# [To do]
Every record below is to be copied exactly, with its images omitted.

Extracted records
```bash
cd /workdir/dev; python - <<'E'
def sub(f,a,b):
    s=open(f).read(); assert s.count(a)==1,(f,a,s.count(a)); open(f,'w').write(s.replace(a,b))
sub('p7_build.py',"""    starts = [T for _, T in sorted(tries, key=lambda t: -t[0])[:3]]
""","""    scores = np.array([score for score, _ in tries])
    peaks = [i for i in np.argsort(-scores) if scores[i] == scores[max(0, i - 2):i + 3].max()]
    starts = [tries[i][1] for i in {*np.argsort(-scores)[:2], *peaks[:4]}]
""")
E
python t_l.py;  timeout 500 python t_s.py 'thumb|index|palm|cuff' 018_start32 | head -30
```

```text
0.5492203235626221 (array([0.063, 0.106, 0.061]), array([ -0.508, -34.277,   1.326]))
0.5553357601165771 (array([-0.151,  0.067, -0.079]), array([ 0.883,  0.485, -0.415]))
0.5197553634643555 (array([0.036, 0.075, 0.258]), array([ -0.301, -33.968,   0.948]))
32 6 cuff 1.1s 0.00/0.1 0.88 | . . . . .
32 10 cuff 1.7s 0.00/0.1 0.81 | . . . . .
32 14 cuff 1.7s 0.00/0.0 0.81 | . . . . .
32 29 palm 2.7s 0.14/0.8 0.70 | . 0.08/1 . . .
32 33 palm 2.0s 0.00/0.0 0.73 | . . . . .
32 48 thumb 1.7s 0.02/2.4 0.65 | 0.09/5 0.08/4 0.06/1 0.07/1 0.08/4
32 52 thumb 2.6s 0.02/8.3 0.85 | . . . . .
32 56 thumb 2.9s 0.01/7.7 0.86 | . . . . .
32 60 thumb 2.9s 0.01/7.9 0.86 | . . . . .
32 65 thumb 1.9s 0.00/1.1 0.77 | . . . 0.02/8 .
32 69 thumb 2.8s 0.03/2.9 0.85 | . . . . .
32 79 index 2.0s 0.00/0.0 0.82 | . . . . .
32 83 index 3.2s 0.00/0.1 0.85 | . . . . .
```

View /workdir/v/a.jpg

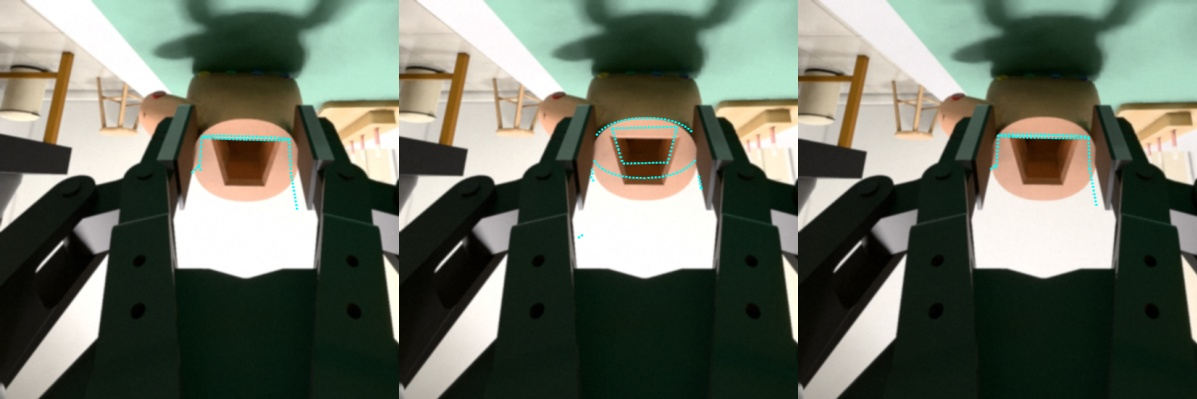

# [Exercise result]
```bash
cd /workdir/dev; python - <<'E'
def sub(f,a,b):
    s=open(f).read(); assert s.count(a)==1,(f,a,s.count(a)); open(f,'w').write(s.replace(a,b))
sub('p7_build.py',"""    starts = [T for _, T in sorted(tries, key=lambda t: -t[0])[:3]]
""","""    scores = np.array([score for score, _ in tries])
    peaks = [i for i in np.argsort(-scores) if scores[i] == scores[max(0, i - 2):i + 3].max()]
    starts = [tries[i][1] for i in {*np.argsort(-scores)[:2], *peaks[:4]}]
""")
E
python t_l.py;  timeout 500 python t_s.py 'thumb|index|palm|cuff' 018_start32 | head -30
```

```text
0.5492203235626221 (array([0.063, 0.106, 0.061]), array([ -0.508, -34.277,   1.326]))
0.5553357601165771 (array([-0.151,  0.067, -0.079]), array([ 0.883,  0.485, -0.415]))
0.5197553634643555 (array([0.036, 0.075, 0.258]), array([ -0.301, -33.968,   0.948]))
32 6 cuff 1.1s 0.00/0.1 0.88 | . . . . .
32 10 cuff 1.7s 0.00/0.1 0.81 | . . . . .
32 14 cuff 1.7s 0.00/0.0 0.81 | . . . . .
32 29 palm 2.7s 0.14/0.8 0.70 | . 0.08/1 . . .
32 33 palm 2.0s 0.00/0.0 0.73 | . . . . .
32 48 thumb 1.7s 0.02/2.4 0.65 | 0.09/5 0.08/4 0.06/1 0.07/1 0.08/4
32 52 thumb 2.6s 0.02/8.3 0.85 | . . . . .
32 56 thumb 2.9s 0.01/7.7 0.86 | . . . . .
32 60 thumb 2.9s 0.01/7.9 0.86 | . . . . .
32 65 thumb 1.9s 0.00/1.1 0.77 | . . . 0.02/8 .
32 69 thumb 2.8s 0.03/2.9 0.85 | . . . . .
32 79 index 2.0s 0.00/0.0 0.82 | . . . . .
32 83 index 3.2s 0.00/0.1 0.85 | . . . . .
```

View /workdir/v/a.jpg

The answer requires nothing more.